The result has been a less than optimal outcome for poor countries, as a recent Wall Street Journal story “Trade Liberalization Earns Mixed Marks As Fighter of Poverty” points out:

A different policy would help: opening the borders of wealthy nations to more temporary workers. More work visas would equal more wealth for the world’s poor. If rich countries allowed in enough temporary workers to increase their overall work force by 3%, that would raise global income by $150 billion annually, with the bulk of the gain going to low-income workers, according to calculations by World Bank economist L. Alan Winters. “Even a relatively small change in labor mobility is worth at least as much as any reduction in quotas and tariffs,” he says.
. . .
Migration helps the poor in a number of ways. Even when migrant laborers take dead-end U.S. jobs, they earn far more than they did at home. The North American Free Trade Agreement helped lift average Mexican wages by about 10%, says Gordon Hanson, an economist at the University of California at San Diego. But a Mexican who finds work in the U.S. earns, on average, about 2.5 times as much as he did in Mexico.
Migrant workers wire some of their salaries to their families, increasing spending and consumption in poor nations. Overall, migrant workers remit about $100 billion a year, the International Monetary Fund estimates, a sum that dwarfs foreign aid.
Some migrants also use the skills and outlooks they learn in wealthy countries to start businesses back home. Romania’s strawberry-export business owes a lot to Romanians who once labored in Spanish fields, Harvard economist Devesh Kapur says.

But migration is a difficult issue:

The gains from migration come at a cost, of course. Many of those who leave poor nations never go back, draining talent from home nations. Families are separated for long periods of time when men migrate and their wives and children don’t. Some families get so used to receiving checks from abroad that it can breed a welfare mentality.
A migration surge would also further undermine wages for low-skilled native workers in the U.S. and Europe, who compete for low-end jobs. That’s one reason that political opposition to increased migration is fierce.
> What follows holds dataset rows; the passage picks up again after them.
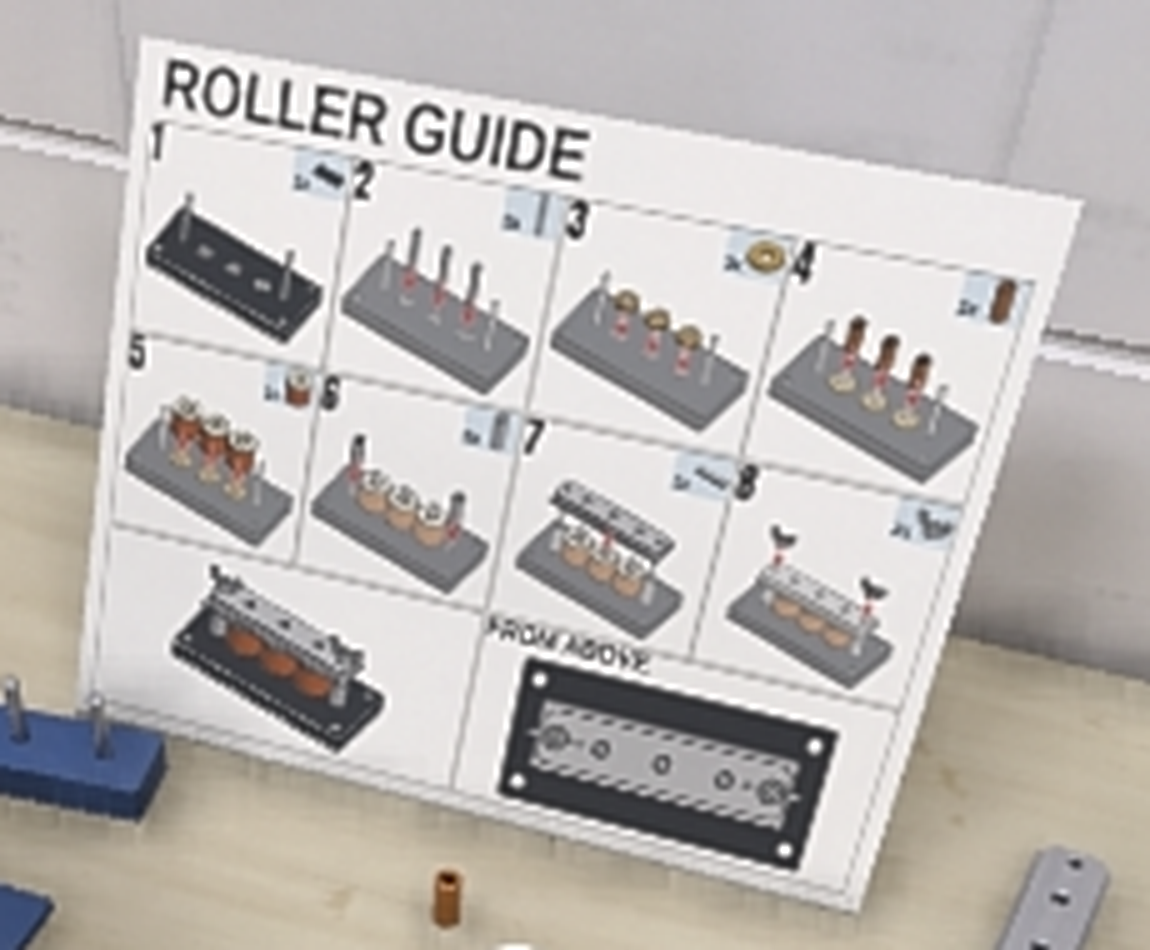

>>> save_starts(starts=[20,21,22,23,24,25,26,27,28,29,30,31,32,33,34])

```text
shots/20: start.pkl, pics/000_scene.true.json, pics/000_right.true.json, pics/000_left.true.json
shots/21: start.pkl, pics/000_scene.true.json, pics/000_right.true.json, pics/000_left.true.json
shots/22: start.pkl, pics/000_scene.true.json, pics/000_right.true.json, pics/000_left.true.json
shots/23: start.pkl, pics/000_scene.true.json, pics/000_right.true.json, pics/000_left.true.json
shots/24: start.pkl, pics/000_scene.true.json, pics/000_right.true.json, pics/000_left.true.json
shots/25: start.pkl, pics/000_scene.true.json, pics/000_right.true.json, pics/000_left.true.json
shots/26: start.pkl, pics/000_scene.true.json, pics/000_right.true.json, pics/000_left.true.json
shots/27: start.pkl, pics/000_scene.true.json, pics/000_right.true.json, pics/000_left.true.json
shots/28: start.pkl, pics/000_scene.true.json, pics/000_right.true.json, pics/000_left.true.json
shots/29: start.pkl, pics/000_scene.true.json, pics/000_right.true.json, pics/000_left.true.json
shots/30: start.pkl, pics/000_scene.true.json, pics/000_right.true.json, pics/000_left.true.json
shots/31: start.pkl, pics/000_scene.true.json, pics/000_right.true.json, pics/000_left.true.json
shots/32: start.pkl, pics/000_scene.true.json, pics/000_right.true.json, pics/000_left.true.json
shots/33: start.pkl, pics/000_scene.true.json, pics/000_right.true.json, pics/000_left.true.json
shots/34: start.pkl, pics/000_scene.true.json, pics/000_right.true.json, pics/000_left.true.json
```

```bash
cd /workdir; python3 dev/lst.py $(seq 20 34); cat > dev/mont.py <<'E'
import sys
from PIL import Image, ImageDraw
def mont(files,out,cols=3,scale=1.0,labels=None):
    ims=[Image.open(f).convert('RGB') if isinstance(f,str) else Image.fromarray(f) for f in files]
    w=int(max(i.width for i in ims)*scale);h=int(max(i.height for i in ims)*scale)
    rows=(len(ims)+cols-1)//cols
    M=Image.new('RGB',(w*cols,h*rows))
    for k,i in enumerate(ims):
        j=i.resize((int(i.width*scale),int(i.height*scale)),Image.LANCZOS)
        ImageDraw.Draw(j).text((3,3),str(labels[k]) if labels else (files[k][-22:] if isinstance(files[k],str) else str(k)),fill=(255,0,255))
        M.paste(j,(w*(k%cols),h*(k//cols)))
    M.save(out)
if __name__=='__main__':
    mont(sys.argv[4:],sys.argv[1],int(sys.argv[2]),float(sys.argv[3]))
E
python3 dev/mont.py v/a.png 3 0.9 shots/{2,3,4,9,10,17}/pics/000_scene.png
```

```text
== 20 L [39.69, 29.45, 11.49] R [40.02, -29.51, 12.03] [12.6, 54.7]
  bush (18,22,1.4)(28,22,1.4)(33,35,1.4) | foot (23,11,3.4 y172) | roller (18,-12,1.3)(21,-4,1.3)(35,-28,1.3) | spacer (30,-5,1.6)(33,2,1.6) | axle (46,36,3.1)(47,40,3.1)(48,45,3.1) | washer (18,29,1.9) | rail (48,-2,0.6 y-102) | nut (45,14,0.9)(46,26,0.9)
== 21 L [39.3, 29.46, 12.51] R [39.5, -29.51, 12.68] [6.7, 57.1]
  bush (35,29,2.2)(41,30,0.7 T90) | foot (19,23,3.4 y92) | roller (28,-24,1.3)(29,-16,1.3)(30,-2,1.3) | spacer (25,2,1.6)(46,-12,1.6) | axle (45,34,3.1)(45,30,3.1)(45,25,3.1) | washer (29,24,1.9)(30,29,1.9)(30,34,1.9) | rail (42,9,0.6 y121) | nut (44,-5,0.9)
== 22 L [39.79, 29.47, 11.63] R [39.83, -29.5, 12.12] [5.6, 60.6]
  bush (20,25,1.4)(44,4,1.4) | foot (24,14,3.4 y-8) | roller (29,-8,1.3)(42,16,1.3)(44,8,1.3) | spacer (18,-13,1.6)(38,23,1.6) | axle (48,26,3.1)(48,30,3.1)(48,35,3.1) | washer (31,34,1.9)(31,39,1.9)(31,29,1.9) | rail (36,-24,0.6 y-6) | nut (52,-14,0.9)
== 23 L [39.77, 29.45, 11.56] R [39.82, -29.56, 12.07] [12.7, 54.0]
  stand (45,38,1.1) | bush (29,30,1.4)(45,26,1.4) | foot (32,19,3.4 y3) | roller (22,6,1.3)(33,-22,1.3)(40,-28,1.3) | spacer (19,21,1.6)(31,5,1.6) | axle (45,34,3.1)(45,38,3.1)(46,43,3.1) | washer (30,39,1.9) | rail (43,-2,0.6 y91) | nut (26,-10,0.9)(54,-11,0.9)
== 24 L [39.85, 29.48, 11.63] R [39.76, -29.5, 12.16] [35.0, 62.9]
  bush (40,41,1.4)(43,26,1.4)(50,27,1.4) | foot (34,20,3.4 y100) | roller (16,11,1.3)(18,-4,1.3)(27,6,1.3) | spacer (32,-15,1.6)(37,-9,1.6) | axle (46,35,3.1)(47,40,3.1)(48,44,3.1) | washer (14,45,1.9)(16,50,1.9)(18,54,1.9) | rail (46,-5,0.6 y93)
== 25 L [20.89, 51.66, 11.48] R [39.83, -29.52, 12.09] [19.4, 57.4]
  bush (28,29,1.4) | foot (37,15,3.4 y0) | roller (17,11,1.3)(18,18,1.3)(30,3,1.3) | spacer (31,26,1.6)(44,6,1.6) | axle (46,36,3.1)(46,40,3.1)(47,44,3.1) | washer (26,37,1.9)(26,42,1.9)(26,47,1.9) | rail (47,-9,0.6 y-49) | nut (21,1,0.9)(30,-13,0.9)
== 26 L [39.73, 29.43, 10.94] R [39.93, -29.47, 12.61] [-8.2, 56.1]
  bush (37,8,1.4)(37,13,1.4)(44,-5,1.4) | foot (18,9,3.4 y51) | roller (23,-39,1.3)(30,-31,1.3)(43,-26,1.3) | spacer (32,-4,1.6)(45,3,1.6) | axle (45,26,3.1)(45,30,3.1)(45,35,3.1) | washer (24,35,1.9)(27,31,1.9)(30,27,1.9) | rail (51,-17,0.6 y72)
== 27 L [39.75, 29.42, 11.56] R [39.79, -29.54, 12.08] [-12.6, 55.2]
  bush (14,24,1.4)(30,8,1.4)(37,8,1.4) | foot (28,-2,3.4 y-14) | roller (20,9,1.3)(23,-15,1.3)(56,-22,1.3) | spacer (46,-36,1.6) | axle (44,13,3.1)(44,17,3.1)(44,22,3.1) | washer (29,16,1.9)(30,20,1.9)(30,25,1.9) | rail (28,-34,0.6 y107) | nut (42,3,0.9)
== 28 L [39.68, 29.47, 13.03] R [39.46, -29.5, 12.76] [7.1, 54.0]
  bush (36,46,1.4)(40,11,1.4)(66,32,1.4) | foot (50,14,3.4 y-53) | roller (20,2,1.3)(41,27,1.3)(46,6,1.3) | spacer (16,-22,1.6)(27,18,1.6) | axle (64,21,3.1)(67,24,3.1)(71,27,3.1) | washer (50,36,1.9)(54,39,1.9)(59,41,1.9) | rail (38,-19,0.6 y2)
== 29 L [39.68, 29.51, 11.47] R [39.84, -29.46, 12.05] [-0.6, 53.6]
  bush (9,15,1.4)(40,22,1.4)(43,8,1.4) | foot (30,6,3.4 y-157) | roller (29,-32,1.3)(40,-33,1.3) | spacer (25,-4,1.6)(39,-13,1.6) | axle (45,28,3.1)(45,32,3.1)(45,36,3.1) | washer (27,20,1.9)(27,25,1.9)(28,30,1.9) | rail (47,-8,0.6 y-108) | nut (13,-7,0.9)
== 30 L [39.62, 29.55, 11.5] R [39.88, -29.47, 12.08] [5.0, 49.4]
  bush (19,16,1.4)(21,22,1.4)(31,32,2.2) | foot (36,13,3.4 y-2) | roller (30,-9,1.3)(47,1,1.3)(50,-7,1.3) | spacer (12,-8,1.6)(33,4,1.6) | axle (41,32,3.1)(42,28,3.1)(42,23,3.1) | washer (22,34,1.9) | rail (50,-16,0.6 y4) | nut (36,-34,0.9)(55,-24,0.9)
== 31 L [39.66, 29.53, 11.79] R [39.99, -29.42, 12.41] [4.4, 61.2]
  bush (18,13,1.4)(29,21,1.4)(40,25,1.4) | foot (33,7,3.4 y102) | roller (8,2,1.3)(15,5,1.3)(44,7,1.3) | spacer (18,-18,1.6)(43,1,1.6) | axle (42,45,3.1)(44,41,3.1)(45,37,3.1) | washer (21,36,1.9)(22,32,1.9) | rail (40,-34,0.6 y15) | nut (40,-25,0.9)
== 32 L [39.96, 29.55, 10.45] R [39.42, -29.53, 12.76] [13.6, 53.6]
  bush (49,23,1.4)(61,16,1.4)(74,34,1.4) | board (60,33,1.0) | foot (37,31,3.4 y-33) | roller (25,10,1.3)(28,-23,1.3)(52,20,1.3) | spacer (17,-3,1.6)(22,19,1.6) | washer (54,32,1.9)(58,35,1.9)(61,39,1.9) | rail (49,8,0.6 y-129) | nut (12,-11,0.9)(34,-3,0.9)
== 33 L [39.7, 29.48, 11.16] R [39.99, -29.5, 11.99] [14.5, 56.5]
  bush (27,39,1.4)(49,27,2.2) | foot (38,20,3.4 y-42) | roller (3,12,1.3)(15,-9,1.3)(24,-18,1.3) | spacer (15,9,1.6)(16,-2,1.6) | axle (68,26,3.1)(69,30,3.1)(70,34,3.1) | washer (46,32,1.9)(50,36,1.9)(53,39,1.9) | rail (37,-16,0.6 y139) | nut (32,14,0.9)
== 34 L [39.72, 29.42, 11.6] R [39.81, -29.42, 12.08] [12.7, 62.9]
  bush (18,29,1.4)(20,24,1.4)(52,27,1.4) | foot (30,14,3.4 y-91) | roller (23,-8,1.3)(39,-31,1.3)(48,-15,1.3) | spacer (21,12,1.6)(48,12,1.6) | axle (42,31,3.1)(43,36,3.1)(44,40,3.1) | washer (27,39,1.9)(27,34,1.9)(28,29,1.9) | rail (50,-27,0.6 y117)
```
The story goes on to propose ways to solve this problem by making sure temporary workers don’t become permanent illegal residents.
These might make sense if one is focusing only on migration as the movement of low-skilled labor – a very Industrial Age viewpoint. But if one is thinking of migration of skills, creativity and tacit knowledge of those workers, then migration become a positive flow of information, not just a source of cheap labor. And out immigration policies need to find a way to harness that positive flow.
The American economy was built by immigrants. And immigrants have constantly enriched the flow of innovation and entrepreneurship in this country — a point Richard Florida stress in his new book, “Flight of the Creative Class.” As the economist Julian Simon (a conservative by the way – see Stephen Moore’s tribute) argued years ago in his book (The Ultimate Resource – a critique of the limits to growth thesis), people are the ultimate resource. Then, why do we want to block off the flow of people?
[By the way, while I respected Simon’s point about human ingenuity being able to solve environmental problems, I never agreed with what I saw as his over-optimistic view that “technology” (using that term broadly) would save us. I am less convinced of that thesis as I read Jarred Diamonds new book Collapse. But that is a different discussion.]